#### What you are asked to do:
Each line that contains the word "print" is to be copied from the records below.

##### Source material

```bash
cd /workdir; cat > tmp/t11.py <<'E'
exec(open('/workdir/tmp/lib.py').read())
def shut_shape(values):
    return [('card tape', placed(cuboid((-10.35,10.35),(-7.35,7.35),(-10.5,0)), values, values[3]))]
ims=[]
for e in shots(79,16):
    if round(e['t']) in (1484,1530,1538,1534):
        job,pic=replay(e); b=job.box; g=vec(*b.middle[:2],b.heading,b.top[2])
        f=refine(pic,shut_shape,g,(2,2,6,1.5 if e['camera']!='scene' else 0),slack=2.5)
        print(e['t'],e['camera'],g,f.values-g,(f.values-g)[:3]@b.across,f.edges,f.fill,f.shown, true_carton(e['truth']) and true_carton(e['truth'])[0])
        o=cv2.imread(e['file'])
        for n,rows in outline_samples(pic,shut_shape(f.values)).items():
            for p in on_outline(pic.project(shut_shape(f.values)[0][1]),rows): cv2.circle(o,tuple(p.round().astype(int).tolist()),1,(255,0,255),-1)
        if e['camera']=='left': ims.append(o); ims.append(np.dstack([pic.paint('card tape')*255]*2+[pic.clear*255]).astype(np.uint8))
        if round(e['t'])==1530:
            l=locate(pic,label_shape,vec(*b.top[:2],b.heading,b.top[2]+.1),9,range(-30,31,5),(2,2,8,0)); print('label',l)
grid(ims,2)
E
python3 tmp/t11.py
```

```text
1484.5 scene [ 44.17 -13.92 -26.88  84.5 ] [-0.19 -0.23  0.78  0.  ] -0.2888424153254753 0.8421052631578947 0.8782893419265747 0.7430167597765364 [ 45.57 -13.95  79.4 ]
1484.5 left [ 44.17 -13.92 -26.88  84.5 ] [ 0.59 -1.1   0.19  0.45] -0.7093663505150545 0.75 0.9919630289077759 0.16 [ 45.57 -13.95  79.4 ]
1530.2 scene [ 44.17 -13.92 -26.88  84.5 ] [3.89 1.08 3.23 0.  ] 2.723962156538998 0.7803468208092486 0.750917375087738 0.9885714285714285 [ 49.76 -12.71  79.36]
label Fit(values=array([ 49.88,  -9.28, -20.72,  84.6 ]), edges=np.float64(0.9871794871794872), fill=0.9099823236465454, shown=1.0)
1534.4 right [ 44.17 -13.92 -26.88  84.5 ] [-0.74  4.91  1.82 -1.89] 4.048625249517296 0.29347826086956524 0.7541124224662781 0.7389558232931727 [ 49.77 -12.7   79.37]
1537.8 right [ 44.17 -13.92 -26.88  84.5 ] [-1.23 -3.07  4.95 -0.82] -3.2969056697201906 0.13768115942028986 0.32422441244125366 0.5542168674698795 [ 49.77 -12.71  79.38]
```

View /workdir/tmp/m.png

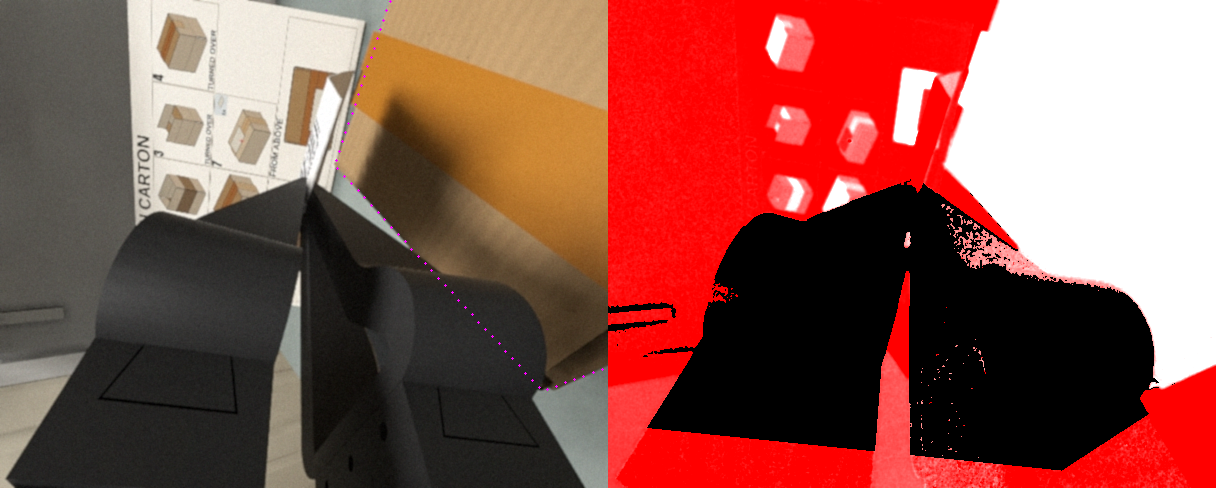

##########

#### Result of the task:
        print(e['t'],e['camera'],g,f.values-g,(f.values-g)[:3]@b.across,f.edges,f.fill,f.shown, true_carton(e['truth']) and true_carton(e['truth'])[0])
            l=locate(pic,label_shape,vec(*b.top[:2],b.heading,b.top[2]+.1),9,range(-30,31,5),(2,2,8,0)); print('label',l)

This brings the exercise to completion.